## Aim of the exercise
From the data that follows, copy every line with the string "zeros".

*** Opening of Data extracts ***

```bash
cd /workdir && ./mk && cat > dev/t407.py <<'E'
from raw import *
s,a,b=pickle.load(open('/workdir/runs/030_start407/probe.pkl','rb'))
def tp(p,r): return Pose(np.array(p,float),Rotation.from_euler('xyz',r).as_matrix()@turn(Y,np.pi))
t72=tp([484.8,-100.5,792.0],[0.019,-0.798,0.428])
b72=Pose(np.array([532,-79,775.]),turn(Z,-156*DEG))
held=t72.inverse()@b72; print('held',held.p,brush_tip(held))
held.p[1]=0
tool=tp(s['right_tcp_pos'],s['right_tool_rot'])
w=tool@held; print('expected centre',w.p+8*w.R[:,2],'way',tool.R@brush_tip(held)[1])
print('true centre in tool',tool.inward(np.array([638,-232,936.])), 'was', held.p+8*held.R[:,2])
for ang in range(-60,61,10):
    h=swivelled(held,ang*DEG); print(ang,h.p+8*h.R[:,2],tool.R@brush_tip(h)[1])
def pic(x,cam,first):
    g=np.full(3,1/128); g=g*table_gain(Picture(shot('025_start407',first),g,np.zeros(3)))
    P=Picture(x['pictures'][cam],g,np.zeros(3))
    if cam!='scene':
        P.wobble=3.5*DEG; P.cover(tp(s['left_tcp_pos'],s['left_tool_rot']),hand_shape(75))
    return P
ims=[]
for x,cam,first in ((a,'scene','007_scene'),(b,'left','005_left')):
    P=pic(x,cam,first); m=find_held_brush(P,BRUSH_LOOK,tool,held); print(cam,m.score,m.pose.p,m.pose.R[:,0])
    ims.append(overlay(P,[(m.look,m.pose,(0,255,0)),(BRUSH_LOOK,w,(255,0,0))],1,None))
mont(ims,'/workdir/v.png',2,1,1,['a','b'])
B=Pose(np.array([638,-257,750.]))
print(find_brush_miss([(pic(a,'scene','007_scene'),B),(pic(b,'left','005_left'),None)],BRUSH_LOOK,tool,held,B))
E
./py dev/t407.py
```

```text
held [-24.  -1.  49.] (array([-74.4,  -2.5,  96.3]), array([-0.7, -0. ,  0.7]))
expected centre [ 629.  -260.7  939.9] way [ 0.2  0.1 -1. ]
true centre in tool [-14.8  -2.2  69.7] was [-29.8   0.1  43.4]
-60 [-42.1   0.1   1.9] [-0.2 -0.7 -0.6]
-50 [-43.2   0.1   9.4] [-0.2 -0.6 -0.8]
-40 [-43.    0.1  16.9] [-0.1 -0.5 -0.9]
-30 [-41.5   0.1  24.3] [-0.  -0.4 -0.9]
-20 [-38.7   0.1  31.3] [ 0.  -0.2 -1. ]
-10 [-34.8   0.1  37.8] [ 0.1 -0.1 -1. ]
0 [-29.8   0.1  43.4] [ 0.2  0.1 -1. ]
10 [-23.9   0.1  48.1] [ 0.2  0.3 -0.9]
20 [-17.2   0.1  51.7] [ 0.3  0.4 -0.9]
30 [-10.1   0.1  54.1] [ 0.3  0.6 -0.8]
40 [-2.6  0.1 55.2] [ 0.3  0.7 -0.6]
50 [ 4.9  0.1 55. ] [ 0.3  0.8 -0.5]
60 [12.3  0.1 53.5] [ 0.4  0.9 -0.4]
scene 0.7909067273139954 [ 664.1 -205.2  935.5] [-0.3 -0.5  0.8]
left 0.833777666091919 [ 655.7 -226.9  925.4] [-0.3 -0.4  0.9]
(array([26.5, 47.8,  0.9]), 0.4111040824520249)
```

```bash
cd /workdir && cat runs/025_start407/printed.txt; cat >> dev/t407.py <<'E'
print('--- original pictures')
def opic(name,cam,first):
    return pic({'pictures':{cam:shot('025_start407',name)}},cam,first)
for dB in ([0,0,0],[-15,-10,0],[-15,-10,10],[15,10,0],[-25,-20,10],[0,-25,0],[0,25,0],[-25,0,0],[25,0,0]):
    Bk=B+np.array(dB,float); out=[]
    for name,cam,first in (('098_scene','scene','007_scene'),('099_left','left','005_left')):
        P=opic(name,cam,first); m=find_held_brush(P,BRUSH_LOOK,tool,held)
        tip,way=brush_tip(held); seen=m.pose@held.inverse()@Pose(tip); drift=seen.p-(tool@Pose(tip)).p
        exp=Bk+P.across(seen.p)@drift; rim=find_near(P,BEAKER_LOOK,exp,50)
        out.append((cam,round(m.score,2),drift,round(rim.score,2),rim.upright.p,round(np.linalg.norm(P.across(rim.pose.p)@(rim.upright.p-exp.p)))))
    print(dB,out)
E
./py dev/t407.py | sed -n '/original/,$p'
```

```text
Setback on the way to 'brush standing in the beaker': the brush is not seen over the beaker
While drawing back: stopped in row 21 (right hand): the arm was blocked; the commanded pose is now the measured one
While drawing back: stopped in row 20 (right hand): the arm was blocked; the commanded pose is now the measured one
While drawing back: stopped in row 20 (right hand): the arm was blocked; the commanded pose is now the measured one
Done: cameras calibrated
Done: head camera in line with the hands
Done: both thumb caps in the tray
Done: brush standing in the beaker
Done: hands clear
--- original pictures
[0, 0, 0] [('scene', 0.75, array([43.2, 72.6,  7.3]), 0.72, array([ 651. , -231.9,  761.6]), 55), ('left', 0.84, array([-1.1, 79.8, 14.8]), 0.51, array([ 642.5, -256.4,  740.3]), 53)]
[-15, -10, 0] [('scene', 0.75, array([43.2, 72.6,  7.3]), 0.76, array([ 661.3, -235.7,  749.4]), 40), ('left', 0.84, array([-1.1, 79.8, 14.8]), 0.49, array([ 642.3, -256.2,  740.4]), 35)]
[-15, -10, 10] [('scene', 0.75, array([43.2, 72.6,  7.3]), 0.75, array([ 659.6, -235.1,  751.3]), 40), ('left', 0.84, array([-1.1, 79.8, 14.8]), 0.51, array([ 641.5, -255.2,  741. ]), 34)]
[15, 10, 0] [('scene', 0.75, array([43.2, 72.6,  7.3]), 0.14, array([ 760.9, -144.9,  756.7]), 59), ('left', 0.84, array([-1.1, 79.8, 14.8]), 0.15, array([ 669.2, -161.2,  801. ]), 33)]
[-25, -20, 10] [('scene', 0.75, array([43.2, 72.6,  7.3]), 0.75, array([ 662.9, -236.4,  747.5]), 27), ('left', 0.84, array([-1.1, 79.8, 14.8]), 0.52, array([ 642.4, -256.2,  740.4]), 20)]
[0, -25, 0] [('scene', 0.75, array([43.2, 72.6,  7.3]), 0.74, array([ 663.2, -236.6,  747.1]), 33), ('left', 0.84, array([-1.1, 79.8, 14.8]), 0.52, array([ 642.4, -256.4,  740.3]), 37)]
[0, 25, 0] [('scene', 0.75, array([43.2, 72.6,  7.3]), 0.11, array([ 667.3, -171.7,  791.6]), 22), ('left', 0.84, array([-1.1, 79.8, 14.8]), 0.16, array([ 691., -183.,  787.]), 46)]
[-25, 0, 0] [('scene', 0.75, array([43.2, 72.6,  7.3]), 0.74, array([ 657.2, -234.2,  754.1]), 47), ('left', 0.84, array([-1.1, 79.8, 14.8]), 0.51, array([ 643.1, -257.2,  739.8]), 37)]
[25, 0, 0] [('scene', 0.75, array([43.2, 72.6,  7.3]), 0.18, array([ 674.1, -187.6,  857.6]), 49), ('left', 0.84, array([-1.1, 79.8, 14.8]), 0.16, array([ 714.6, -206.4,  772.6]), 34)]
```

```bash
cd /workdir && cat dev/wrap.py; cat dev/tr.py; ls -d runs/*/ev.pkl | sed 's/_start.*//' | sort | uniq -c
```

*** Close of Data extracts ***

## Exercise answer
    g=np.full(3,1/128); g=g*table_gain(Picture(shot('025_start407',first),g,np.zeros(3)))
    P=Picture(x['pictures'][cam],g,np.zeros(3))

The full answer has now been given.